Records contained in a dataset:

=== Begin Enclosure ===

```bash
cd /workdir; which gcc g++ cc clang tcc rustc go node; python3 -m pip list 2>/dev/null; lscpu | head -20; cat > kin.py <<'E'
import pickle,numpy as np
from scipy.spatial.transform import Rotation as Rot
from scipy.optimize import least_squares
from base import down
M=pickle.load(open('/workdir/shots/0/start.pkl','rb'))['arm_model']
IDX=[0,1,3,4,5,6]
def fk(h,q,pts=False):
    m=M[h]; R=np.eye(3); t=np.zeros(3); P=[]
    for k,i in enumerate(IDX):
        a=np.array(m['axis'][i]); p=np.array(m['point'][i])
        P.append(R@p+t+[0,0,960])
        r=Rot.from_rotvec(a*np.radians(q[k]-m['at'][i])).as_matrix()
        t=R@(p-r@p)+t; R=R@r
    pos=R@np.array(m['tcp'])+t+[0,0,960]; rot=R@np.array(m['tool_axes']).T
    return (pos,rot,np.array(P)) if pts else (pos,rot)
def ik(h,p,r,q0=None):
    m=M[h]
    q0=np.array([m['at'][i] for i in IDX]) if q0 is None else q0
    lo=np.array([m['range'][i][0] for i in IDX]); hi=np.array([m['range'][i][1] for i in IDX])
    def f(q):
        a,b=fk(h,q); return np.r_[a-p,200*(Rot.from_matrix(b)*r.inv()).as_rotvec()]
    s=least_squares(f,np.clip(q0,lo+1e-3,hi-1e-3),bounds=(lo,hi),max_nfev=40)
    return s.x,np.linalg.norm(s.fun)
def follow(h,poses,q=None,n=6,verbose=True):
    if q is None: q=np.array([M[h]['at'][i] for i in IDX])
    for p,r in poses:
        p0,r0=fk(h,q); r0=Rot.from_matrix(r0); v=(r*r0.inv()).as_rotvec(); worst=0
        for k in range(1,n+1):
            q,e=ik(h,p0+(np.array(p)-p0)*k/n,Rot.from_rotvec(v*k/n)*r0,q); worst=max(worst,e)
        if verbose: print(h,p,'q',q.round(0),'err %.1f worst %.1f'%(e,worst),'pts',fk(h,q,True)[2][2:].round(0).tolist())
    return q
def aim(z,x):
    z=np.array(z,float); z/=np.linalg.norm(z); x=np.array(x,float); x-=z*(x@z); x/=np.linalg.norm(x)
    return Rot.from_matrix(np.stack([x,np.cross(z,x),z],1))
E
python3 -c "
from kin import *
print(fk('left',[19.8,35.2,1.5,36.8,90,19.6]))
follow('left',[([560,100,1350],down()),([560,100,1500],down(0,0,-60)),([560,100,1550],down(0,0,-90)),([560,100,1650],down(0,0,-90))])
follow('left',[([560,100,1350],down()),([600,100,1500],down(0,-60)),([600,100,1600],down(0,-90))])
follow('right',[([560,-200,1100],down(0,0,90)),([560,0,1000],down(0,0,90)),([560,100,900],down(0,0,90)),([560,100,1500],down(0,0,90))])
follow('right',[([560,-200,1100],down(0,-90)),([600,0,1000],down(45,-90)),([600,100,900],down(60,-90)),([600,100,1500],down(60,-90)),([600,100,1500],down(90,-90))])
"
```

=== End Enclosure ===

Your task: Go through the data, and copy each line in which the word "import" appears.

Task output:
import pickle,numpy as np
from scipy.spatial.transform import Rotation as Rot
from scipy.optimize import least_squares
from base import down
from kin import *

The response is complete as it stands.